Home Blog Which eReader Will Win?
Sep
12
2010
Which eReader Will Win? Print

There is a lot of Sturm und Drang in the media these days over Kindle versus iPad versus ... a lot more ebook readers which exist or might exist sometime real soon now. I think the issue is not an issue.

The hardware is not especially important. Sure, there are some big differences between dedicated ebook reading devices like the Kindle, and multipurpose devices like the iPad. I expect both dedicated ebook readers and multipurpose readers will “win” in the sense that neither will eliminate the other from the market.

Dedicated reading devices with their low-battery consumption, paper-like monochrome screens, and falling retail prices, are wonderful for people who just want to read. By Christmas there should be lots of them on sale at around $99. By Christmas 2011, the going price for a basic reader will likely be at or close to $50. Those low prices, combined with ebook prices at under $10, should ensure many of these readers are sold in years to come.

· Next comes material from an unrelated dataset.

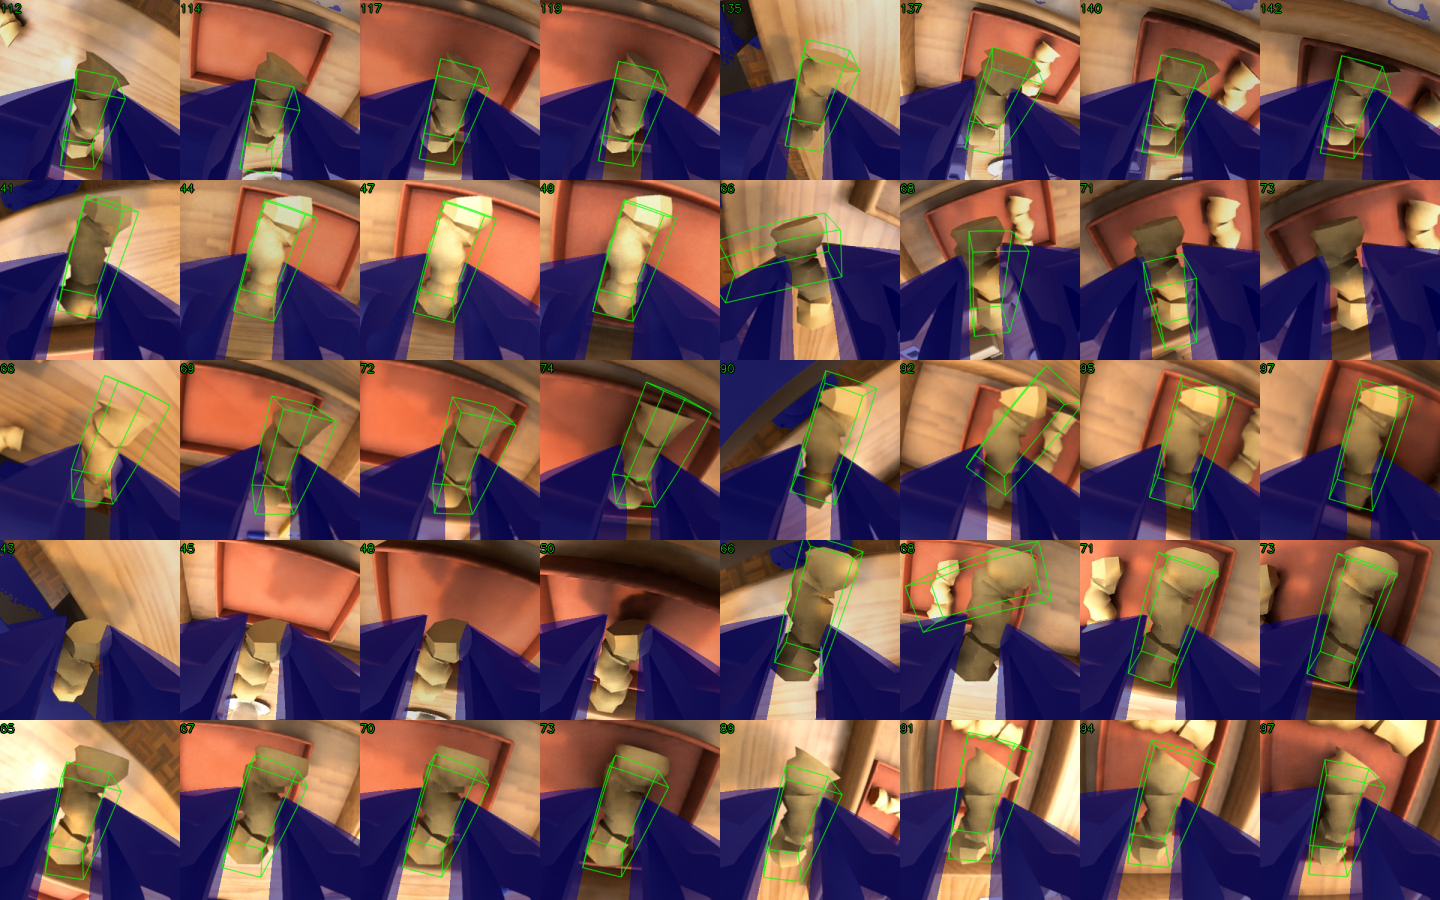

The multipurpose reader category is dominated by products from Apple (the iPad, iPod Touch, and iPhone). These are not inexpensive products, but they perform a range of functions which consumers want and are clearly willing to pay for. Apple has a significant “first mover” advantage with this product line, but in the coming 12 months will be challenged by (mostly) Android-based products from a variety of makers.

No doubt we will see plenty of reading device makers come to market, stay around a while, and then either fade away or go away noisily. Each time one goes down, the media will proclaim the category it represents (dedicated or multipurpose) to be either “dead” or “dying.” As usual, the excitable media will be wrong.

Remember when there were many dozens of brands of MP3 music players? Most of those did not survive. For the most part, the bigger names in the business departed. The segment for dedicated players is now dominated by Apple, but there are still more than a dozen other makes out there, selling low-end models and surviving. Another fork in the road was the inclusion of music-player capability in cellphones; most now have the feature.

Four or five years from now, I expect the dedicated, monochrome ebook reader will be a marginal product. Multifunction devices will dominate the digital book landscape in the same way multifunction devices have come to dominate the digital music landscape.

Until we reach that point, arguing about which device will “win” and which will not is a waste of time. There are far more relevant issues to ponder, such as DRM, distribution rights, and how the heck anyone in the book business is going to make any money!